Can there be a story line that is any more 70s than one involving a plot by NASA to fake a landing on Mars? Folks were into conspiracy theories full barrels by the time 1978's CAPRICORN ONE was released, and unsurprisingly the movie was a hit. Even before the Internet, folks were spreading their paranoia like a virus among the like minded and perhaps the easily persuaded via literature and phone chains. Ranting in bars and coffee shops. Now, I'm not completely dismissing the idea that the decision makers in D.C. would engineer such a scam or cover up a disaster. In fact, the greyer I get the more it makes sense.
CAPRICORN ONE, unlike other conspirist flicks, is fairly lighthearted. The ominous tone found in films like THE PARALLAX VIEW is almost completely absent in writer/director Peter Hyam's film. His approach is decidedly popcorn, with events becoming more and more absurd before a finale that leaves us bickering over what would happen next. The movie does not try to be overly serious, to really ponder the weight of its scenario, even when bad things happen.

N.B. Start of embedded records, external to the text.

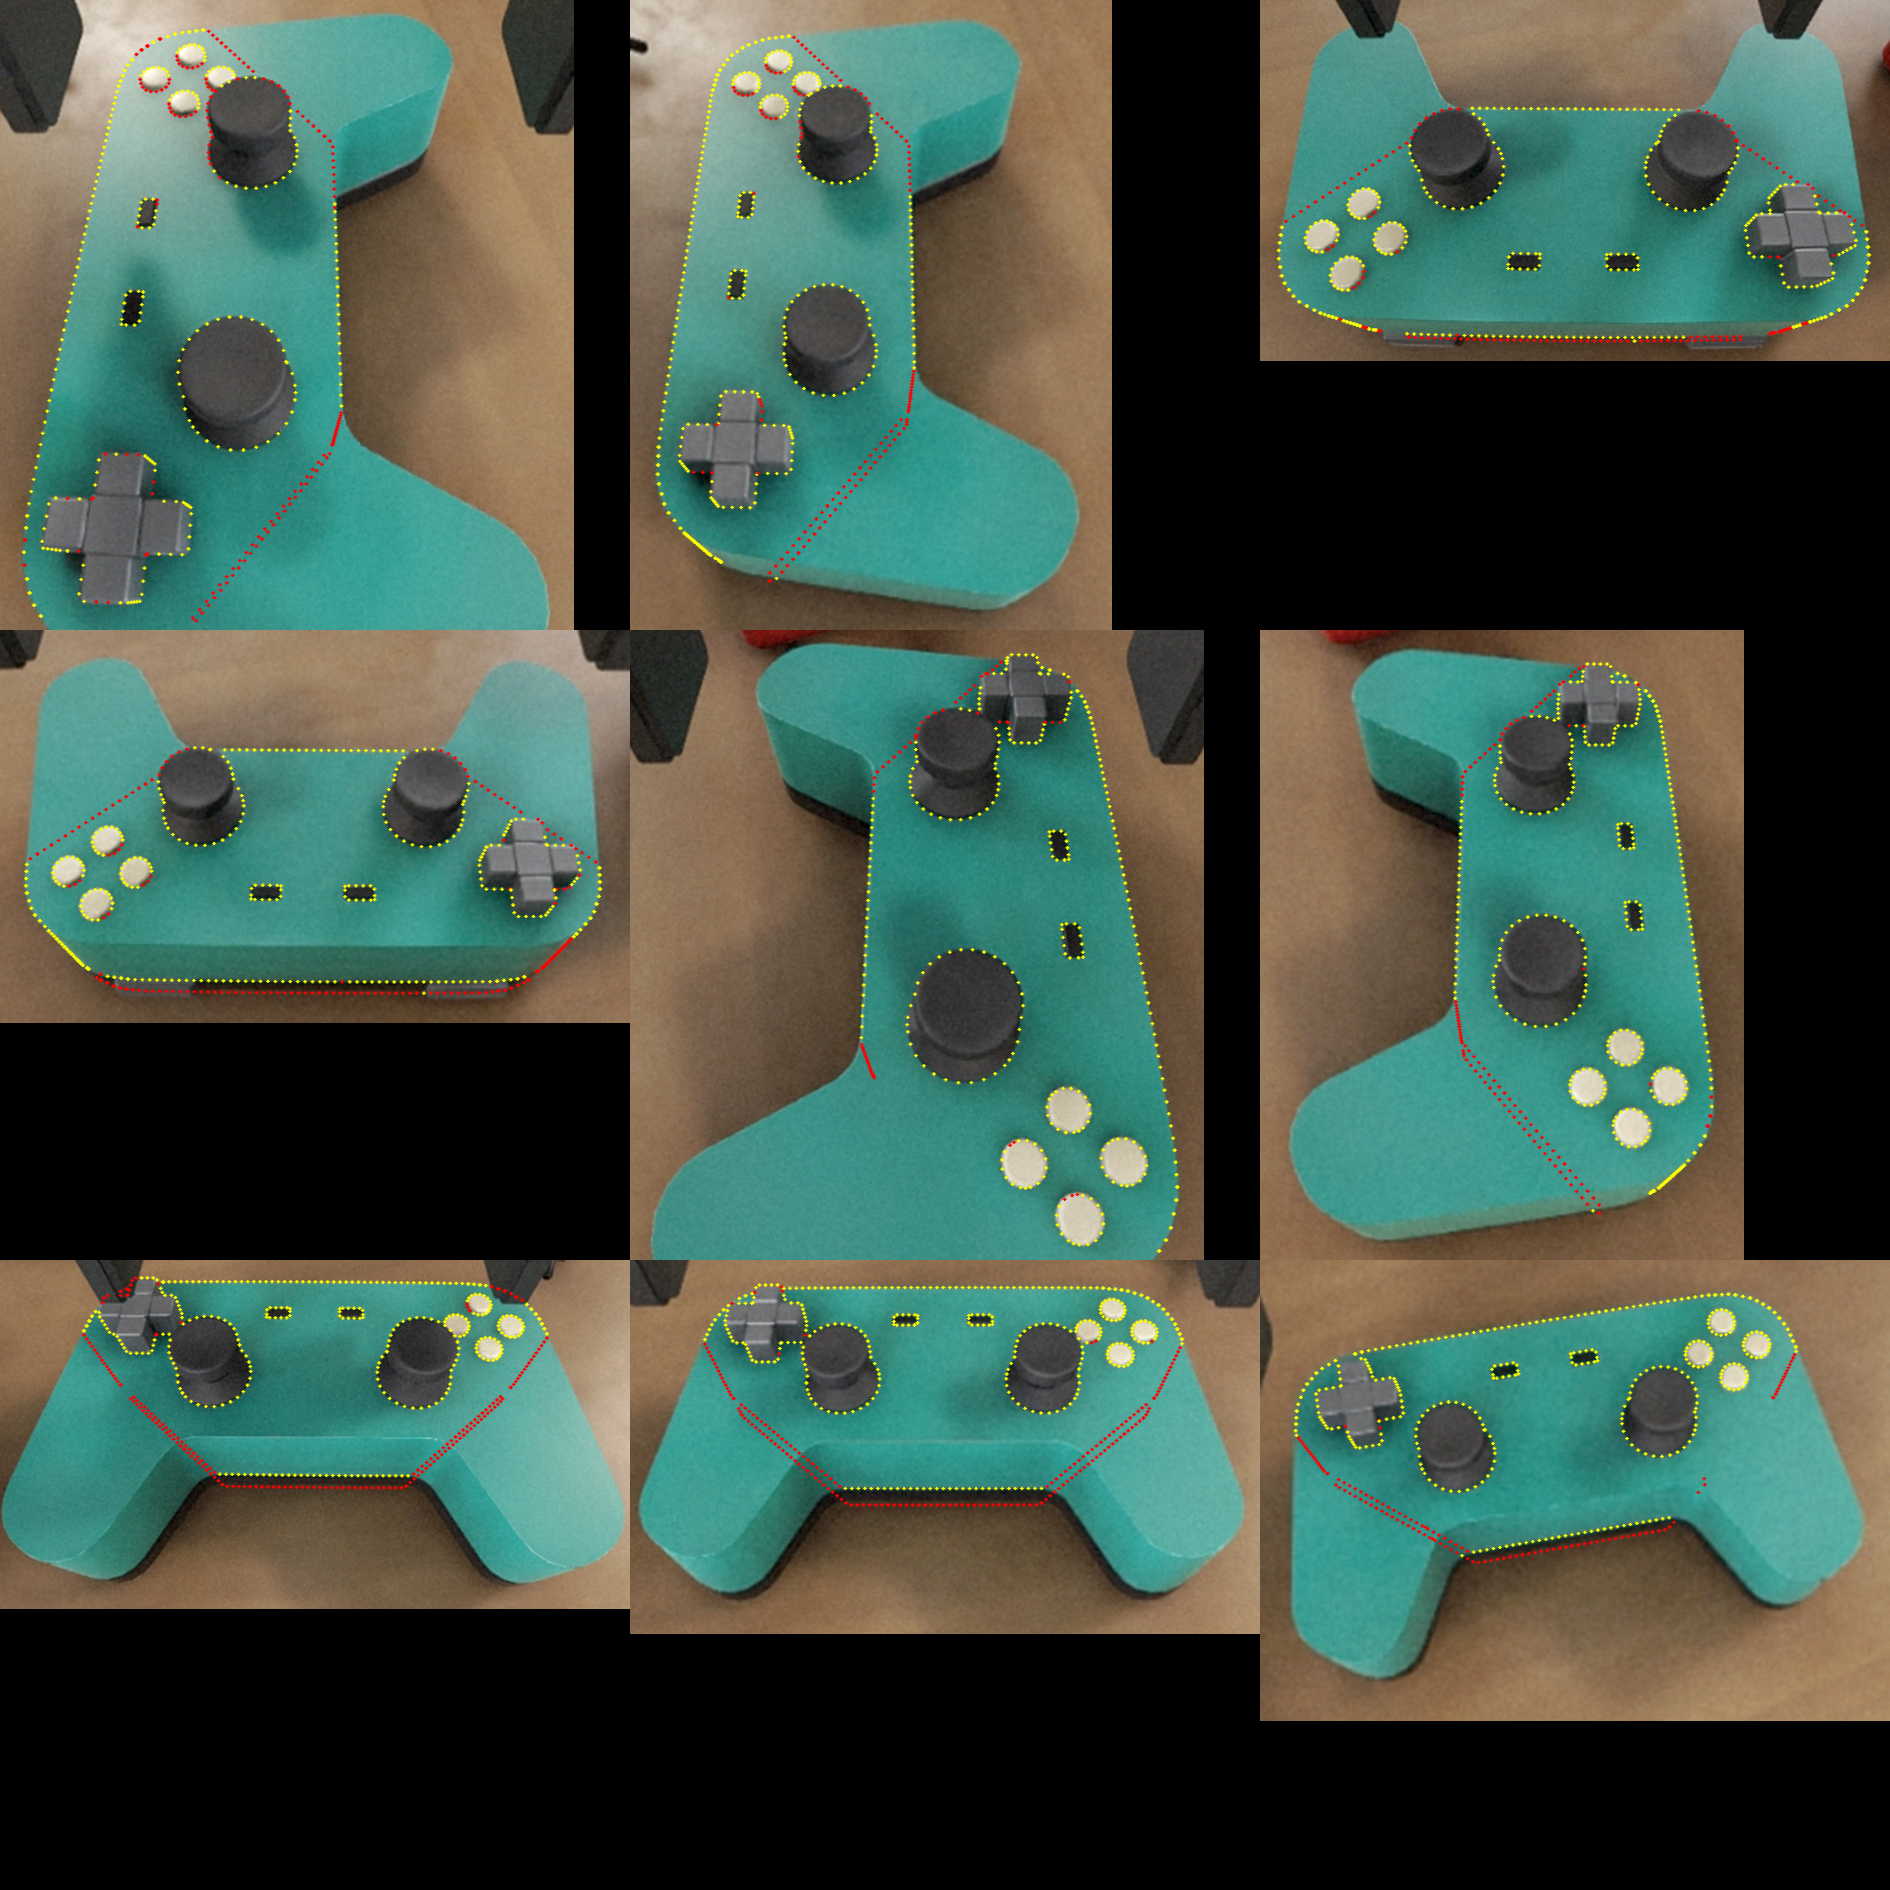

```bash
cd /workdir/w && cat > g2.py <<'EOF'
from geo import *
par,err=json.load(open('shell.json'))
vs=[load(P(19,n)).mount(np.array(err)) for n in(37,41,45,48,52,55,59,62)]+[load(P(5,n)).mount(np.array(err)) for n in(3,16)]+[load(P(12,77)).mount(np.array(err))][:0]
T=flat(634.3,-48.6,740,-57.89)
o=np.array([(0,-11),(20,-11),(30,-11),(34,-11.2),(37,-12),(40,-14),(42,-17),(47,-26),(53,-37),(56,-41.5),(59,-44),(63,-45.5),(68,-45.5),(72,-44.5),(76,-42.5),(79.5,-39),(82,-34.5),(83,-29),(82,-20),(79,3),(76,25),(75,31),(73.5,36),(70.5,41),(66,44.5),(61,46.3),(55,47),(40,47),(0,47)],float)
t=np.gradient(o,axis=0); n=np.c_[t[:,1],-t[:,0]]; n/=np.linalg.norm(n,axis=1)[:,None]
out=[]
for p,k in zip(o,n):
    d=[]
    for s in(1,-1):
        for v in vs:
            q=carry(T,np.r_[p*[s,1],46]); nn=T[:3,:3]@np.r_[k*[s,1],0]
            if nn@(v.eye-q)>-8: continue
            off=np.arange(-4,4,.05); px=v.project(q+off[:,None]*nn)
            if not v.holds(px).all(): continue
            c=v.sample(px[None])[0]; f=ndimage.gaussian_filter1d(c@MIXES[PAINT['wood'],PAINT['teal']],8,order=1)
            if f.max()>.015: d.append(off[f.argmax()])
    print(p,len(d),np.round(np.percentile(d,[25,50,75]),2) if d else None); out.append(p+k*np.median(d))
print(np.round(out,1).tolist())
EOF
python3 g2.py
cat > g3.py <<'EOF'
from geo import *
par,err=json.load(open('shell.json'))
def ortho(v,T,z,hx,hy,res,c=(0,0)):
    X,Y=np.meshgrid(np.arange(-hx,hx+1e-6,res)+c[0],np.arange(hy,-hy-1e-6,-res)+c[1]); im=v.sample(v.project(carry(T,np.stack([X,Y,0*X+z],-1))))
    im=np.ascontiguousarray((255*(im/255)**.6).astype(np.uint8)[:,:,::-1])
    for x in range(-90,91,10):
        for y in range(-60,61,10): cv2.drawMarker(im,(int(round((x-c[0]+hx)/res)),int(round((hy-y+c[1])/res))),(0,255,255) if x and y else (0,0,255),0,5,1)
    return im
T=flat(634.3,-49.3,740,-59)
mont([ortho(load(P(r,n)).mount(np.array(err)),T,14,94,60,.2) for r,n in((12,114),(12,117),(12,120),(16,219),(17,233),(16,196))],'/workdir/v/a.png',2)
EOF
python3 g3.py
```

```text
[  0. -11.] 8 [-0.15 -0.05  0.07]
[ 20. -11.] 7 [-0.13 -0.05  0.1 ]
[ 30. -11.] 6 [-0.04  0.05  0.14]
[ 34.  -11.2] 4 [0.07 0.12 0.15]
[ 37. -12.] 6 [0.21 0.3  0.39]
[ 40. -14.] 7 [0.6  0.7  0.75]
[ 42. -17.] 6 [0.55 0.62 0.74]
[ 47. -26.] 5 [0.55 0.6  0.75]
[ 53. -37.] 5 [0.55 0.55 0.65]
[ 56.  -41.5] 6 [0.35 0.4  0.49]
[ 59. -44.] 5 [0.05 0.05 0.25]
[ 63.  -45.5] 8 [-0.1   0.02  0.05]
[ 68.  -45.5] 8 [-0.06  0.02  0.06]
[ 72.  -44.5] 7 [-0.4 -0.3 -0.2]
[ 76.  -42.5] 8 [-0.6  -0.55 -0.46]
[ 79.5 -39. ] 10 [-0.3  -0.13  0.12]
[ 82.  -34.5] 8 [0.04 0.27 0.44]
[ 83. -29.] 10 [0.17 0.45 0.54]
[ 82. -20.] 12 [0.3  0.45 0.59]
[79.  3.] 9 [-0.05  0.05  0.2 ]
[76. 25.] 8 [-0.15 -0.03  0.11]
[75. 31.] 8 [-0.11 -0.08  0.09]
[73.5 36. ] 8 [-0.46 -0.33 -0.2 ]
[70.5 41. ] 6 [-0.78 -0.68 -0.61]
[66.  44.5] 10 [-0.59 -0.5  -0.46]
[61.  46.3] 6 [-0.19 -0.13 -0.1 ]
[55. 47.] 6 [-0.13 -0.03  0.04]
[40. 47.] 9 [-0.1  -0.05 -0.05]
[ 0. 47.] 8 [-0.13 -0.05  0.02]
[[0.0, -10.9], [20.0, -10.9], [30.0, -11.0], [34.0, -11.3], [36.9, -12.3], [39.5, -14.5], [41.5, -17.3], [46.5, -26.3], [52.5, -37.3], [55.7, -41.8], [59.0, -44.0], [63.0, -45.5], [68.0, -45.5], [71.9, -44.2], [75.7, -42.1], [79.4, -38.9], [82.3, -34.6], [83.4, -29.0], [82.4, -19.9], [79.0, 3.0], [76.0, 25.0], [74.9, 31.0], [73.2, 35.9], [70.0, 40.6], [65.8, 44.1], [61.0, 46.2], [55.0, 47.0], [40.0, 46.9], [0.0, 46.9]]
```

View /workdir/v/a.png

Astronauts Charles Brubaker (James Brolin), Peter Willis (Sam Waterston), and John Walker (O.J. Simpson) are on the launchpad about to lift off for their mission. At the last moment they are sneaked out of the spacecraft and whisked away to a closed Air Force base in the middle of the desert by a NASA employee. An empty Capricorn One vessel does indeed proceed with the launch, with the American public, including the President and V.P., unaware of what's happened. NASA rep Dr. James Kelloway (Hal Holbrook) meets with the trio to explain why such an elaborate hoax is being perpetuated. It's a speech delivered with riveting conviction by a world class actor, and one of the most suspenseful scenes in the movie. Never mind that Kelloway's explanation is filled with as many holes as Hyams' script. Don't probe it too hard.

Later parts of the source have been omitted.